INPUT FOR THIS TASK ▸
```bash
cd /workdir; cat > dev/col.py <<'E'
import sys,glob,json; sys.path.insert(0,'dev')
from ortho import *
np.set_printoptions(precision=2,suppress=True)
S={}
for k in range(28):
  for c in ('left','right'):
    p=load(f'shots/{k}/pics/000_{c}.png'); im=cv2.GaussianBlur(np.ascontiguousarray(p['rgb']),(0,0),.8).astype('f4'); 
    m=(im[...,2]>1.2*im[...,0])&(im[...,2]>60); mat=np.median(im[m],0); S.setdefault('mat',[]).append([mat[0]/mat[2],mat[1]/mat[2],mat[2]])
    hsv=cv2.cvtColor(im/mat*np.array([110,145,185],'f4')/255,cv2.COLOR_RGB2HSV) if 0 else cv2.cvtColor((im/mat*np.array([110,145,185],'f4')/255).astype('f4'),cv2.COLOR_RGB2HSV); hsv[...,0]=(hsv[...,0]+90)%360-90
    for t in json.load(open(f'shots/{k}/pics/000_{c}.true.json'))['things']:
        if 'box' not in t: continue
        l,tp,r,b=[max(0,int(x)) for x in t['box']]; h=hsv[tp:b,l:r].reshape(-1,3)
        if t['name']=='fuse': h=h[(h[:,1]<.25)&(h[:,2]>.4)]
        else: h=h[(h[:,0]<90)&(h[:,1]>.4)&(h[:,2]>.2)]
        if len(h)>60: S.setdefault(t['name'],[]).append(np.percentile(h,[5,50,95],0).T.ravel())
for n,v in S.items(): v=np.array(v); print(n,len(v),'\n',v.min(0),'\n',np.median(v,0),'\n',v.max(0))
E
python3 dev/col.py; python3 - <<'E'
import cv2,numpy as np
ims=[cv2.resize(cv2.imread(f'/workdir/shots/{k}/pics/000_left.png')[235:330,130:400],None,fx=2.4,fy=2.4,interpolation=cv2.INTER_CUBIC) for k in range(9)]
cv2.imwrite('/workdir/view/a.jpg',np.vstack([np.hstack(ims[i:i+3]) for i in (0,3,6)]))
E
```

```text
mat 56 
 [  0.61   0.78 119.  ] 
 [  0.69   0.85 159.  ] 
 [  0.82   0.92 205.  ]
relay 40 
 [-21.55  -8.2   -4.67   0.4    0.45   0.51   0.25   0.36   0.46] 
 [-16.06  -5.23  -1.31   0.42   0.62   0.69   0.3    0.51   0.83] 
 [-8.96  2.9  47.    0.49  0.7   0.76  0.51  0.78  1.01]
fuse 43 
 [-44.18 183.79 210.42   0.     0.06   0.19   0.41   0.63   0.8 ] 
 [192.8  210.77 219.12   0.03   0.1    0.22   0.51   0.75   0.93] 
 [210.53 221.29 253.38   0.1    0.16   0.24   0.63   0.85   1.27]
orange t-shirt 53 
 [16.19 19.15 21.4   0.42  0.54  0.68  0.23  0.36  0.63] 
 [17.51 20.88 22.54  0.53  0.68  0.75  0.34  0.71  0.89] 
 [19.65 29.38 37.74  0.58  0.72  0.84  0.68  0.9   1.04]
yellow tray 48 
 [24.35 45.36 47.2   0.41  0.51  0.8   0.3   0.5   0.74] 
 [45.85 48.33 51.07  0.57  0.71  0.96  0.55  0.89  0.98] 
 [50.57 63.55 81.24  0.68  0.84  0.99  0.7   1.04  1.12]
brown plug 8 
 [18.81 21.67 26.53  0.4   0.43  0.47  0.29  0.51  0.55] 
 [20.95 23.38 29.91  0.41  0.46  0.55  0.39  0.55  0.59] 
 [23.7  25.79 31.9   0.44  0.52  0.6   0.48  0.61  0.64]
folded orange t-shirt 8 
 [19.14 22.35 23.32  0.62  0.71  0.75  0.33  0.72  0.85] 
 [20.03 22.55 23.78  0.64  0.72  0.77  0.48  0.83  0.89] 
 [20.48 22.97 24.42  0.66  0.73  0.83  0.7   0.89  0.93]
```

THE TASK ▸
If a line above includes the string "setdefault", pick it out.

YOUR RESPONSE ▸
    m=(im[...,2]>1.2*im[...,0])&(im[...,2]>60); mat=np.median(im[m],0); S.setdefault('mat',[]).append([mat[0]/mat[2],mat[1]/mat[2],mat[2]])
        if len(h)>60: S.setdefault(t['name'],[]).append(np.percentile(h,[5,50,95],0).T.ravel())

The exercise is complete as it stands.